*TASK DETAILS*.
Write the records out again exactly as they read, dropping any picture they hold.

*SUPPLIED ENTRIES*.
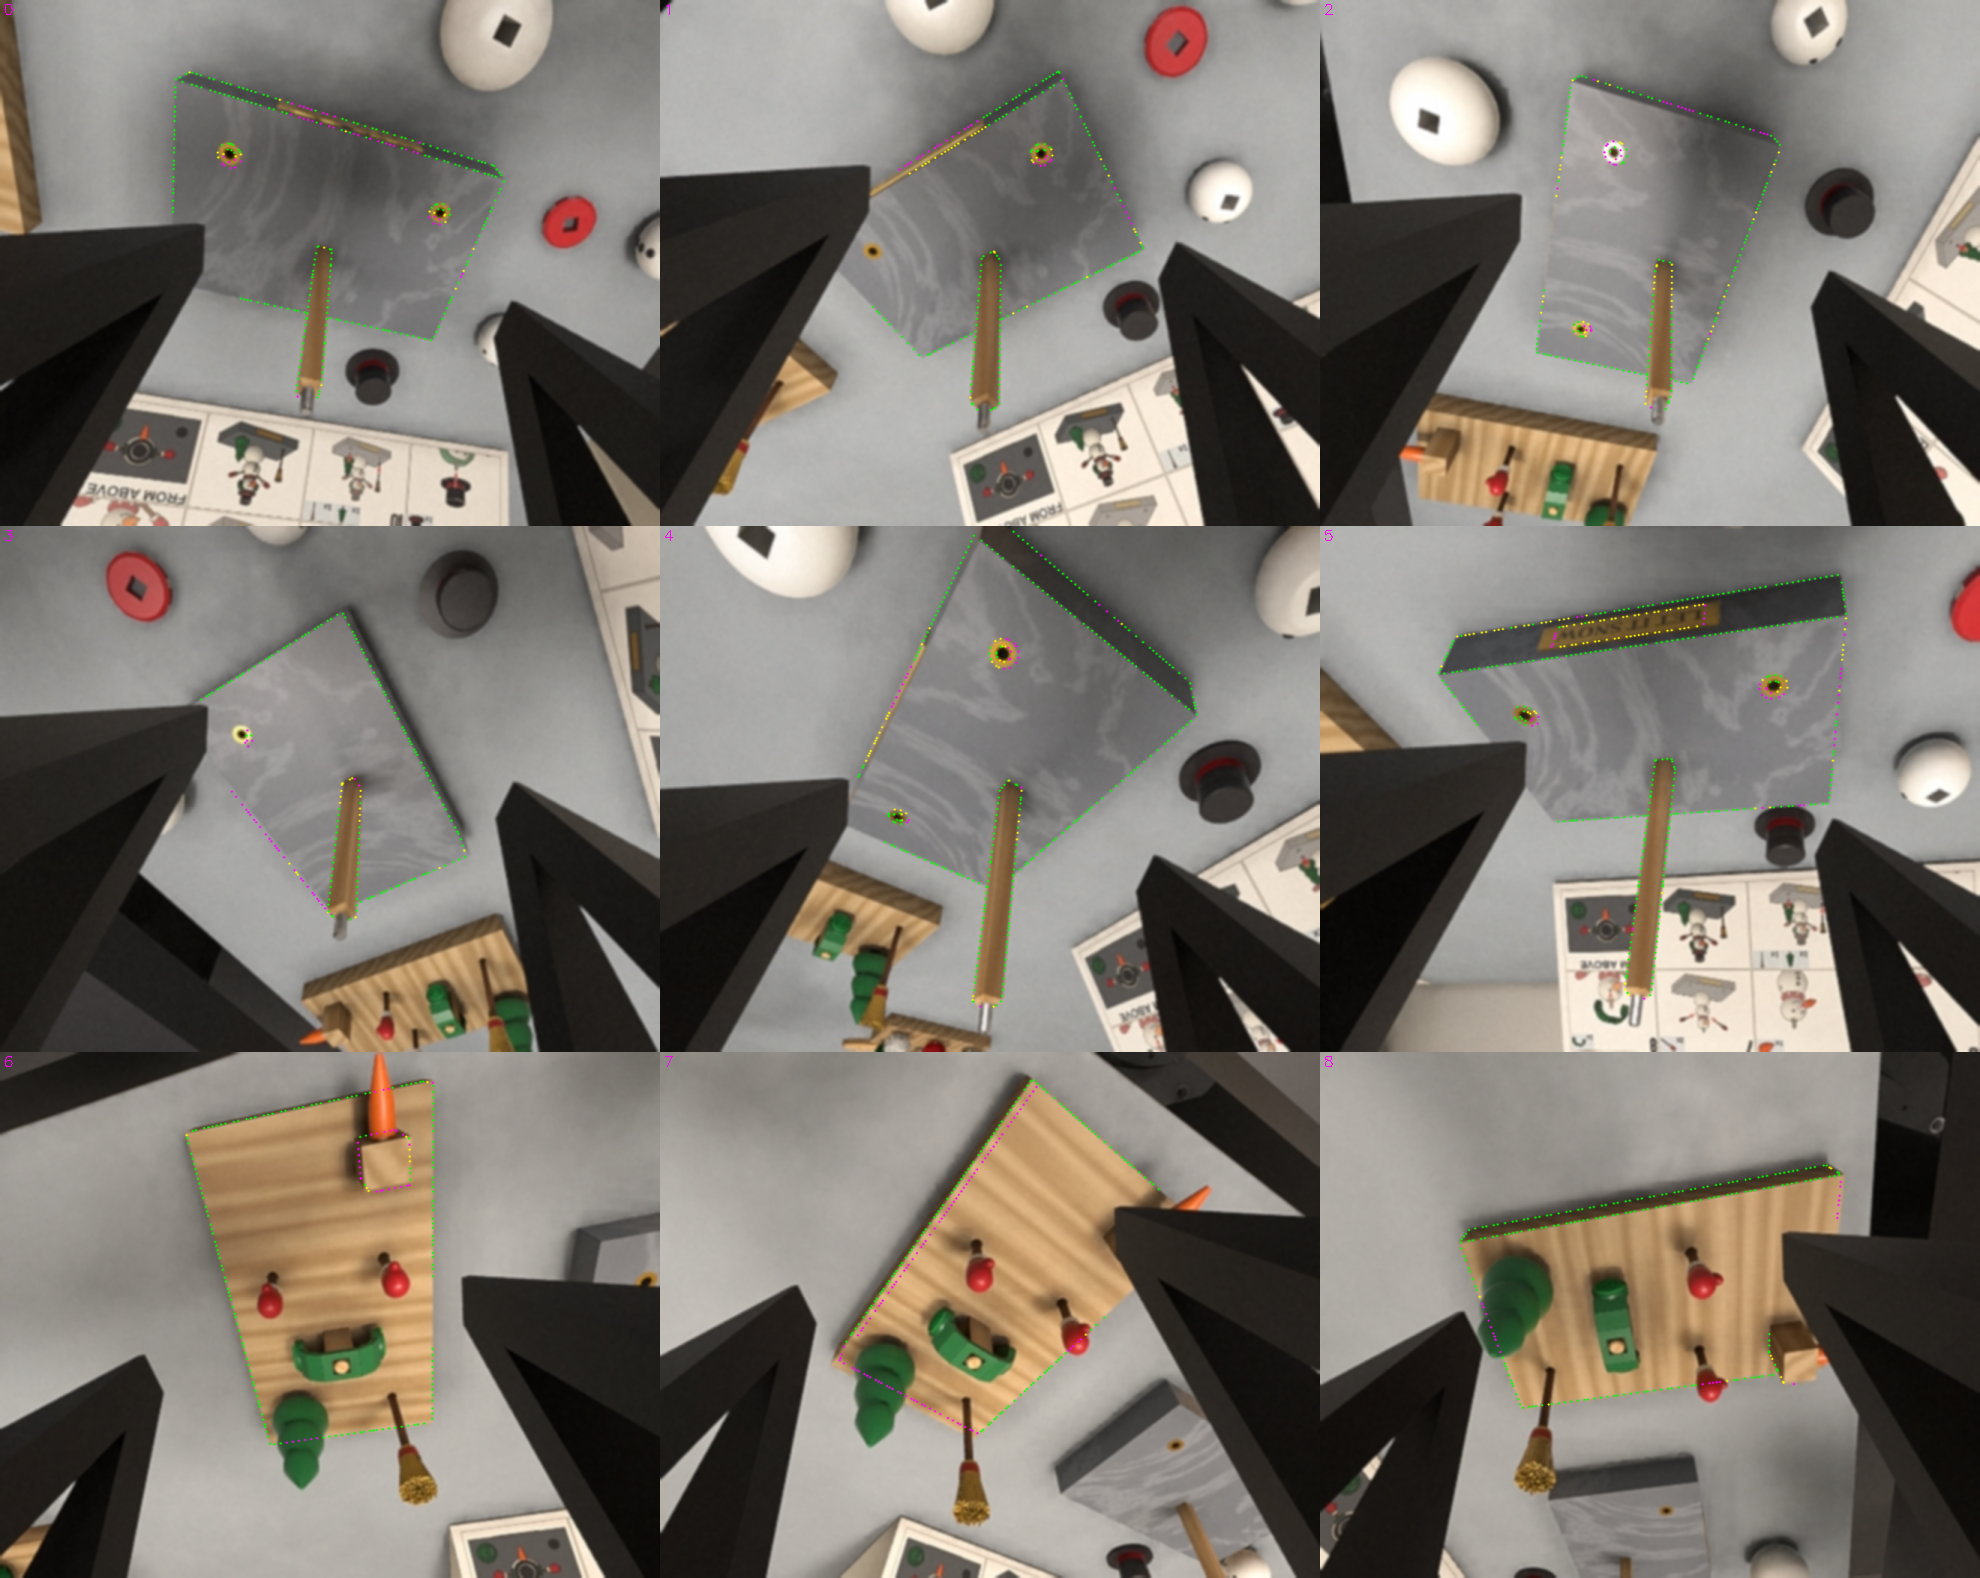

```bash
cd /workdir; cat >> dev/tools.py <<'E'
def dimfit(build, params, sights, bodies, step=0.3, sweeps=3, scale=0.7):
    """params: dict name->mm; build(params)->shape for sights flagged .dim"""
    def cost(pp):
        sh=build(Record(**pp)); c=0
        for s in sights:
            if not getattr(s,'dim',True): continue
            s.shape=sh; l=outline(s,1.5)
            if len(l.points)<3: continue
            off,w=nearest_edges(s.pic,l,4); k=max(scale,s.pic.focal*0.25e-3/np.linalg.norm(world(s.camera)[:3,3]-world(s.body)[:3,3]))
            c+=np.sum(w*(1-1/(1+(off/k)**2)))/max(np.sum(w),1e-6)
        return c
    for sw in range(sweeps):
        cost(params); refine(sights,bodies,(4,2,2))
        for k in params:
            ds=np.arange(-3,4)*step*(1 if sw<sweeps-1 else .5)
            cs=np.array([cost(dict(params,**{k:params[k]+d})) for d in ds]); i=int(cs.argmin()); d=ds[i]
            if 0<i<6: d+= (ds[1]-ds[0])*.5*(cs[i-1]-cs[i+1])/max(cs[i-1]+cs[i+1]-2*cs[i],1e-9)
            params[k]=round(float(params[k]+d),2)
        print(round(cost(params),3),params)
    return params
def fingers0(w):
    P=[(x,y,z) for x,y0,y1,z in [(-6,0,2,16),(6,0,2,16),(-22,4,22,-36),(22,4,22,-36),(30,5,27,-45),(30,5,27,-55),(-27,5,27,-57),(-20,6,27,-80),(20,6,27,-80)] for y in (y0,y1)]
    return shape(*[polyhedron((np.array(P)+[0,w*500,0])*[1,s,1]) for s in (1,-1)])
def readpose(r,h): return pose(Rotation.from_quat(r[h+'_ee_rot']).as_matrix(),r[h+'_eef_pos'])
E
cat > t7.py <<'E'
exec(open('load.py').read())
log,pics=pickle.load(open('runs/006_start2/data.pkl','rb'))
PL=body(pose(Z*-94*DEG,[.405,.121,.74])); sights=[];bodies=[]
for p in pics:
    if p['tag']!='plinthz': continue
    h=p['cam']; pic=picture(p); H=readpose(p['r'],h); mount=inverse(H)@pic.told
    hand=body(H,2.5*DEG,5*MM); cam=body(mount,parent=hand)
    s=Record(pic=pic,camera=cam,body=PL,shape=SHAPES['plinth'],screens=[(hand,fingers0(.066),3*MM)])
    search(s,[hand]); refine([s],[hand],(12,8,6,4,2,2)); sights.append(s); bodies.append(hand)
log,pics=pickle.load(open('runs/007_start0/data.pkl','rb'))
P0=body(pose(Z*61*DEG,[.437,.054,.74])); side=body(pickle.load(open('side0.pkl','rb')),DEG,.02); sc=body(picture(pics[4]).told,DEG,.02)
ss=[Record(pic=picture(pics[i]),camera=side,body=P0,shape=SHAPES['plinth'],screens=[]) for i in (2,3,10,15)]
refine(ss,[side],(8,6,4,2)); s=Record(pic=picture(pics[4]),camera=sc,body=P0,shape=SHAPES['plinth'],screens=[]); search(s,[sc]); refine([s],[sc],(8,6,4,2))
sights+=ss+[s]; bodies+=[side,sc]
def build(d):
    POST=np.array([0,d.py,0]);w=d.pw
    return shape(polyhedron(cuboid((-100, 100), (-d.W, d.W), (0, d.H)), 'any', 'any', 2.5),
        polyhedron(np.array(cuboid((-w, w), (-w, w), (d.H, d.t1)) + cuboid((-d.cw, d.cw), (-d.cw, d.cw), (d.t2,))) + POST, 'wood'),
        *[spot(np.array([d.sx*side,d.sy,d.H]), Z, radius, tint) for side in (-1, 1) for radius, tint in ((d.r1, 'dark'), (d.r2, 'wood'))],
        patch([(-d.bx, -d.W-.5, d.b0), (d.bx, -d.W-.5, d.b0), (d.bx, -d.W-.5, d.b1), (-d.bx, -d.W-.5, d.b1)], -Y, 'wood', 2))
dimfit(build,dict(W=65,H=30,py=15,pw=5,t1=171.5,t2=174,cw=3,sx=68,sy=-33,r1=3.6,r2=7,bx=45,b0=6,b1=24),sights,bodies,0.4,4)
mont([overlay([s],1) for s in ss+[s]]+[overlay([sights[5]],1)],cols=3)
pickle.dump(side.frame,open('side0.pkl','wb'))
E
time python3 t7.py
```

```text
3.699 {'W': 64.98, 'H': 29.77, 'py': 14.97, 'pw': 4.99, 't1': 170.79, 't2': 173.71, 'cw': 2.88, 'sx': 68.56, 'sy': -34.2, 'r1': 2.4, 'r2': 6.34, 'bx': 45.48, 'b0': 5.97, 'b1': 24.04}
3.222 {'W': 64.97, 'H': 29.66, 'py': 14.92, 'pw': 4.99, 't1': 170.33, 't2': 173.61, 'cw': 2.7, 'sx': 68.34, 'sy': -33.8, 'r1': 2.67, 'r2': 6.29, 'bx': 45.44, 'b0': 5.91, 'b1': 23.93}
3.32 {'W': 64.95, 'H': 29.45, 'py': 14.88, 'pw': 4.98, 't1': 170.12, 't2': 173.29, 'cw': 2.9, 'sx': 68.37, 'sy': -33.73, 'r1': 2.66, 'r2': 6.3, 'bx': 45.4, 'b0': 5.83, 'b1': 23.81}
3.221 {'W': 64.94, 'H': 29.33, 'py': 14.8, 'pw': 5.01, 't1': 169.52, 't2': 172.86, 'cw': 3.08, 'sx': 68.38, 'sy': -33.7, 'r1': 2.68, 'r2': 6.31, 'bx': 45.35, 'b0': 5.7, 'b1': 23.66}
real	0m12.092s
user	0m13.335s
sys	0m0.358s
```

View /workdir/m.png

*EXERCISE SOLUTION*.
```bash
cd /workdir; cat >> dev/tools.py <<'E'
def dimfit(build, params, sights, bodies, step=0.3, sweeps=3, scale=0.7):
    """params: dict name->mm; build(params)->shape for sights flagged .dim"""
    def cost(pp):
        sh=build(Record(**pp)); c=0
        for s in sights:
            if not getattr(s,'dim',True): continue
            s.shape=sh; l=outline(s,1.5)
            if len(l.points)<3: continue
            off,w=nearest_edges(s.pic,l,4); k=max(scale,s.pic.focal*0.25e-3/np.linalg.norm(world(s.camera)[:3,3]-world(s.body)[:3,3]))
            c+=np.sum(w*(1-1/(1+(off/k)**2)))/max(np.sum(w),1e-6)
        return c
    for sw in range(sweeps):
        cost(params); refine(sights,bodies,(4,2,2))
        for k in params:
            ds=np.arange(-3,4)*step*(1 if sw<sweeps-1 else .5)
            cs=np.array([cost(dict(params,**{k:params[k]+d})) for d in ds]); i=int(cs.argmin()); d=ds[i]
            if 0<i<6: d+= (ds[1]-ds[0])*.5*(cs[i-1]-cs[i+1])/max(cs[i-1]+cs[i+1]-2*cs[i],1e-9)
            params[k]=round(float(params[k]+d),2)
        print(round(cost(params),3),params)
    return params
def fingers0(w):
    P=[(x,y,z) for x,y0,y1,z in [(-6,0,2,16),(6,0,2,16),(-22,4,22,-36),(22,4,22,-36),(30,5,27,-45),(30,5,27,-55),(-27,5,27,-57),(-20,6,27,-80),(20,6,27,-80)] for y in (y0,y1)]
    return shape(*[polyhedron((np.array(P)+[0,w*500,0])*[1,s,1]) for s in (1,-1)])
def readpose(r,h): return pose(Rotation.from_quat(r[h+'_ee_rot']).as_matrix(),r[h+'_eef_pos'])
E
cat > t7.py <<'E'
exec(open('load.py').read())
log,pics=pickle.load(open('runs/006_start2/data.pkl','rb'))
PL=body(pose(Z*-94*DEG,[.405,.121,.74])); sights=[];bodies=[]
for p in pics:
    if p['tag']!='plinthz': continue
    h=p['cam']; pic=picture(p); H=readpose(p['r'],h); mount=inverse(H)@pic.told
    hand=body(H,2.5*DEG,5*MM); cam=body(mount,parent=hand)
    s=Record(pic=pic,camera=cam,body=PL,shape=SHAPES['plinth'],screens=[(hand,fingers0(.066),3*MM)])
    search(s,[hand]); refine([s],[hand],(12,8,6,4,2,2)); sights.append(s); bodies.append(hand)
log,pics=pickle.load(open('runs/007_start0/data.pkl','rb'))
P0=body(pose(Z*61*DEG,[.437,.054,.74])); side=body(pickle.load(open('side0.pkl','rb')),DEG,.02); sc=body(picture(pics[4]).told,DEG,.02)
ss=[Record(pic=picture(pics[i]),camera=side,body=P0,shape=SHAPES['plinth'],screens=[]) for i in (2,3,10,15)]
refine(ss,[side],(8,6,4,2)); s=Record(pic=picture(pics[4]),camera=sc,body=P0,shape=SHAPES['plinth'],screens=[]); search(s,[sc]); refine([s],[sc],(8,6,4,2))
sights+=ss+[s]; bodies+=[side,sc]
def build(d):
    POST=np.array([0,d.py,0]);w=d.pw
    return shape(polyhedron(cuboid((-100, 100), (-d.W, d.W), (0, d.H)), 'any', 'any', 2.5),
        polyhedron(np.array(cuboid((-w, w), (-w, w), (d.H, d.t1)) + cuboid((-d.cw, d.cw), (-d.cw, d.cw), (d.t2,))) + POST, 'wood'),
        *[spot(np.array([d.sx*side,d.sy,d.H]), Z, radius, tint) for side in (-1, 1) for radius, tint in ((d.r1, 'dark'), (d.r2, 'wood'))],
        patch([(-d.bx, -d.W-.5, d.b0), (d.bx, -d.W-.5, d.b0), (d.bx, -d.W-.5, d.b1), (-d.bx, -d.W-.5, d.b1)], -Y, 'wood', 2))
dimfit(build,dict(W=65,H=30,py=15,pw=5,t1=171.5,t2=174,cw=3,sx=68,sy=-33,r1=3.6,r2=7,bx=45,b0=6,b1=24),sights,bodies,0.4,4)
mont([overlay([s],1) for s in ss+[s]]+[overlay([sights[5]],1)],cols=3)
pickle.dump(side.frame,open('side0.pkl','wb'))
E
time python3 t7.py
```

```text
3.699 {'W': 64.98, 'H': 29.77, 'py': 14.97, 'pw': 4.99, 't1': 170.79, 't2': 173.71, 'cw': 2.88, 'sx': 68.56, 'sy': -34.2, 'r1': 2.4, 'r2': 6.34, 'bx': 45.48, 'b0': 5.97, 'b1': 24.04}
3.222 {'W': 64.97, 'H': 29.66, 'py': 14.92, 'pw': 4.99, 't1': 170.33, 't2': 173.61, 'cw': 2.7, 'sx': 68.34, 'sy': -33.8, 'r1': 2.67, 'r2': 6.29, 'bx': 45.44, 'b0': 5.91, 'b1': 23.93}
3.32 {'W': 64.95, 'H': 29.45, 'py': 14.88, 'pw': 4.98, 't1': 170.12, 't2': 173.29, 'cw': 2.9, 'sx': 68.37, 'sy': -33.73, 'r1': 2.66, 'r2': 6.3, 'bx': 45.4, 'b0': 5.83, 'b1': 23.81}
3.221 {'W': 64.94, 'H': 29.33, 'py': 14.8, 'pw': 5.01, 't1': 169.52, 't2': 172.86, 'cw': 3.08, 'sx': 68.38, 'sy': -33.7, 'r1': 2.68, 'r2': 6.31, 'bx': 45.35, 'b0': 5.7, 'b1': 23.66}
real	0m12.092s
user	0m13.335s
sys	0m0.358s
```

View /workdir/m.png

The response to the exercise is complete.